For the first few days after landing in Yangon, I was constantly dizzy and nauseous. The heat, the humidity, the amount of people, cars and street dogs, men wearing skirts, everyone in velvet flip flops, dust and filth, smells of odd food in odd spices, the world completely unknown to me before… I felt like a giant white Gulliver in his travels. I’m convinced that Mr Swift must have been visiting Burma when he came up with some of his ideas.
I read advice in many travel blogs to buy a torch when going to Myanmar, which I did. Well, my first power blackout experience was while waiting for my luggage in the airport. Airport! (I believe they do have an emergency power generator supplying their traffic control tower). Myanmar was fascinating and a lot … and it was many things every day.
Shwedagon Pagoda in Yangon is, safe to say, the most stunning monument to a religion in South-East Asia, if not in the whole wide world. And to wealth. Massive stupa coated in real gold with diamonds and rubies on the top. It takes your breath away. And endless plains of Bagan with over 2000 ancient temples scattered across. It’s a jaw dropping sight to be standing atop one of those temples, seeing the rest swim in blue morning mist, and the sun rise. Bagan smelled of flowers and soap, but it was unbearably hot. Imagine on a hot summer day you leave your car in the sun for hours, then sit down, close the door, put the air con on, and it starts blowing hot air at you – that’s Bagan!
In between were vast river banks covered in plastic. Families with elderly and children building roads in scorching heat, and sleeping just by that road in simple huts, something more suitable for market stalls. I stopped in tiny villages. In one of them, a young guy with pretty good English explained to me that he tried to wear shoes for the first time a couple of months ago, but he cannot walk in them.

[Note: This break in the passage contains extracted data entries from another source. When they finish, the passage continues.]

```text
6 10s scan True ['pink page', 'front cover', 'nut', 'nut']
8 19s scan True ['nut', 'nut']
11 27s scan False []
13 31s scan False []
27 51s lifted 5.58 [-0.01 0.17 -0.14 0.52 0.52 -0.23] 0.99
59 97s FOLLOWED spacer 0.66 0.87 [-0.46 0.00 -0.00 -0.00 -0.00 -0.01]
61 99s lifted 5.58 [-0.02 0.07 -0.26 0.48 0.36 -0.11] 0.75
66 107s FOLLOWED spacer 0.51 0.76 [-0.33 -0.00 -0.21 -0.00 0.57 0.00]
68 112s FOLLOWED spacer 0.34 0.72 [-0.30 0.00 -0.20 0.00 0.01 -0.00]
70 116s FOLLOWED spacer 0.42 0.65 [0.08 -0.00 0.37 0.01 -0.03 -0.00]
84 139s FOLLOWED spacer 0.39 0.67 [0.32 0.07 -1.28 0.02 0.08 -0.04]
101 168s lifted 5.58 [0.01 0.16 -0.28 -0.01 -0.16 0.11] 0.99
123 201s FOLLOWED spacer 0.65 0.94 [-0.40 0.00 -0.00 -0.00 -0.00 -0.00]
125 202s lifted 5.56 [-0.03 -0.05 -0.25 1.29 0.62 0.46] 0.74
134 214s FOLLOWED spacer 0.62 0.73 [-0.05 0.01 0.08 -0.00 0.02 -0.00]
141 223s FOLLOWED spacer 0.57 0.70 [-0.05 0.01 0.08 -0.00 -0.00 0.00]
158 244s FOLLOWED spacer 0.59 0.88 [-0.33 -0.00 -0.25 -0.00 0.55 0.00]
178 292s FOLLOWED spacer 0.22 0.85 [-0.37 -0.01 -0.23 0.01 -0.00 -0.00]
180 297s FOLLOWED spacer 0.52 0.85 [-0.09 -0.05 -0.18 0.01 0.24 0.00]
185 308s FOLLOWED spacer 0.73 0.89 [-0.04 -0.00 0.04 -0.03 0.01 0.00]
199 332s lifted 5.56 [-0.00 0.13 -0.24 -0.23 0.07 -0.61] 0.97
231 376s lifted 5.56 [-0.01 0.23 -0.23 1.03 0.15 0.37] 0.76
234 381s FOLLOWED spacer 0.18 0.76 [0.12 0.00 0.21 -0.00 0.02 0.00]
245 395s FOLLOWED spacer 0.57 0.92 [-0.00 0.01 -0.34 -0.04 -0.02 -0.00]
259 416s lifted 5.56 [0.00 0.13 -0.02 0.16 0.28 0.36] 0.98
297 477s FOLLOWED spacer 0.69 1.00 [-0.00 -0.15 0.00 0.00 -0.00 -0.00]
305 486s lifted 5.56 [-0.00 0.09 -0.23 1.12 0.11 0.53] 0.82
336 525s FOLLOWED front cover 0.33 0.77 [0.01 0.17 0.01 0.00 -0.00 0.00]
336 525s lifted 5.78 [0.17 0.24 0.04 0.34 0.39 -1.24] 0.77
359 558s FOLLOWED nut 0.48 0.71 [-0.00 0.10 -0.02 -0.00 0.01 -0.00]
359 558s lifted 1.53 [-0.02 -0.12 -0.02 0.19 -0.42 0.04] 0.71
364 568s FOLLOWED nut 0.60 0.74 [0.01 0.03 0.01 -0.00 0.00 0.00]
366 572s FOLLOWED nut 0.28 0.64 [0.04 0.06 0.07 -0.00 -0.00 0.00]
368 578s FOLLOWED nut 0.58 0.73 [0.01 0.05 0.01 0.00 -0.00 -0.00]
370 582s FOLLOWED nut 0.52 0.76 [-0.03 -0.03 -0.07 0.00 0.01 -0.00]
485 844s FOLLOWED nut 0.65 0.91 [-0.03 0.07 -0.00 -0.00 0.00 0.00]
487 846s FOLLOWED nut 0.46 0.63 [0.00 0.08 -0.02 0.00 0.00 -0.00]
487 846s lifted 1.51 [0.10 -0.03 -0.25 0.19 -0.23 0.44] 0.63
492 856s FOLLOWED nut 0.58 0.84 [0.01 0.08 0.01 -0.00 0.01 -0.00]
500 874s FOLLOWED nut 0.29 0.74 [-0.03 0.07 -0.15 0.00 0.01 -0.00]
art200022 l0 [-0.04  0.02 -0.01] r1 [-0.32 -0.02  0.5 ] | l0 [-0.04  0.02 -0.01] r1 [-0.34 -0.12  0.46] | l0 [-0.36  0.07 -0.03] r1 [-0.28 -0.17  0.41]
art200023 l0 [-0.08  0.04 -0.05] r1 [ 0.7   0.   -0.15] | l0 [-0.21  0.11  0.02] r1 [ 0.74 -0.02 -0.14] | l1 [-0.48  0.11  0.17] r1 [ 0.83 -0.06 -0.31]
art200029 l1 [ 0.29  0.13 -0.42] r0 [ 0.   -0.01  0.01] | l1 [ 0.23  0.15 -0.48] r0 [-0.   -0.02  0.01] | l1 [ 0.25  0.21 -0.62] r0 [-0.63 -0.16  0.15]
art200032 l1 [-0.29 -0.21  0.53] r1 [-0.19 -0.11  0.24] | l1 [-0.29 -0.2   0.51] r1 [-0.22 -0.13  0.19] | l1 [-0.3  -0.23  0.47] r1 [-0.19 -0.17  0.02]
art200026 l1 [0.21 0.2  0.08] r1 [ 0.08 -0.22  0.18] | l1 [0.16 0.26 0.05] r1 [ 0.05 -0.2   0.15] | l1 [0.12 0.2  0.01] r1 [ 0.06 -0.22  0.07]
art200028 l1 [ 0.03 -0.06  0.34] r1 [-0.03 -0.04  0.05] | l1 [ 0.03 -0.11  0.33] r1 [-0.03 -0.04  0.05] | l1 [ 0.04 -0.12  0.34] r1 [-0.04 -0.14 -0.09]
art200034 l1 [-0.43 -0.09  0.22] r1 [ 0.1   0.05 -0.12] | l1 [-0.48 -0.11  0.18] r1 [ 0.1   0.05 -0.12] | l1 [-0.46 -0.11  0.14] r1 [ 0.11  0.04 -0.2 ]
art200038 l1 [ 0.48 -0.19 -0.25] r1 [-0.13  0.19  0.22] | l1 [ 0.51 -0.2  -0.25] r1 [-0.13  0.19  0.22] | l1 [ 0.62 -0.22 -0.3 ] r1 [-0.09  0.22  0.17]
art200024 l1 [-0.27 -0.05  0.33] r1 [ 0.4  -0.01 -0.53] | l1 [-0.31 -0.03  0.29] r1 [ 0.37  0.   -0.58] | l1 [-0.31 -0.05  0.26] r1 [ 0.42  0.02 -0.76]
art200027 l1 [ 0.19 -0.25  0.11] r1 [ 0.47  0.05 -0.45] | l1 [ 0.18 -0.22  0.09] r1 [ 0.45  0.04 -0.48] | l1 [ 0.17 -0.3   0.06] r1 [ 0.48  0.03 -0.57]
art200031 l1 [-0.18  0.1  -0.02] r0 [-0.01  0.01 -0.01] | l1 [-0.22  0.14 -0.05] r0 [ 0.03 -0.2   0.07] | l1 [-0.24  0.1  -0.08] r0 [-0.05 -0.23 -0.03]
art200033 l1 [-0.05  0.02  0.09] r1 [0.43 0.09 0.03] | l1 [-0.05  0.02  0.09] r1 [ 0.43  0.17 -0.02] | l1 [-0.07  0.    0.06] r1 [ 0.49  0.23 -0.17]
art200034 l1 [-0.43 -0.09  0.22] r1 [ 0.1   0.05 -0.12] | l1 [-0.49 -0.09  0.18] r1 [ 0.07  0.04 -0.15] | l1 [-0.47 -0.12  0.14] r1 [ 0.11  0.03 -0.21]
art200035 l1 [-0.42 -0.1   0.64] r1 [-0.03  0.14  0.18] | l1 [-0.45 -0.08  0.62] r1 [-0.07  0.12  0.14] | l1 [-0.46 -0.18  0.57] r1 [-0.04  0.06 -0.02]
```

I saw a girl of ten or eleven years old when passing a construction sight near Yangon. She was mixing in a massive bowl something that looked like cement with her little bare hands, and a woman, perhaps her mother, was waiting just up the stairs for the girl to finish, with another bowl on her head. Child labour and the unspeakable poverty of common folks. It broke my heart many times.
The history of the country is appalling: generations after generations living in repression. Yet the Burmese are the kindest, most gentle and giving people, towards each other and also strangers, and seem to have no sense of vengeance in their bones. And they move with so much grace! I felt so clumsy and unbalanced while surrounded by beautiful people walking like flowing water.
People are what made my time in Myanmar so special. I met some extraordinary beings there, both locals and travellers. And I was amazed by the expansiveness of human generosity and the creativity of the mind.
I met my first teacher: an eccentric Frenchman in his late sixties who’s been travelling the world for 15 years by now, never stopping in one place for longer than a week. The stories he had to tell! But he also taught me a very important understanding that I carry in my memory since. He told me to be sure that I grasp it fully – my life is for me. To be kind to people, to do only good, but in doing so, always remember – my life is for me. You have to do right by you to be able to do right by others. Now, in the fifth month and the fourth country of my journey, I keep coming back to his teaching more and more.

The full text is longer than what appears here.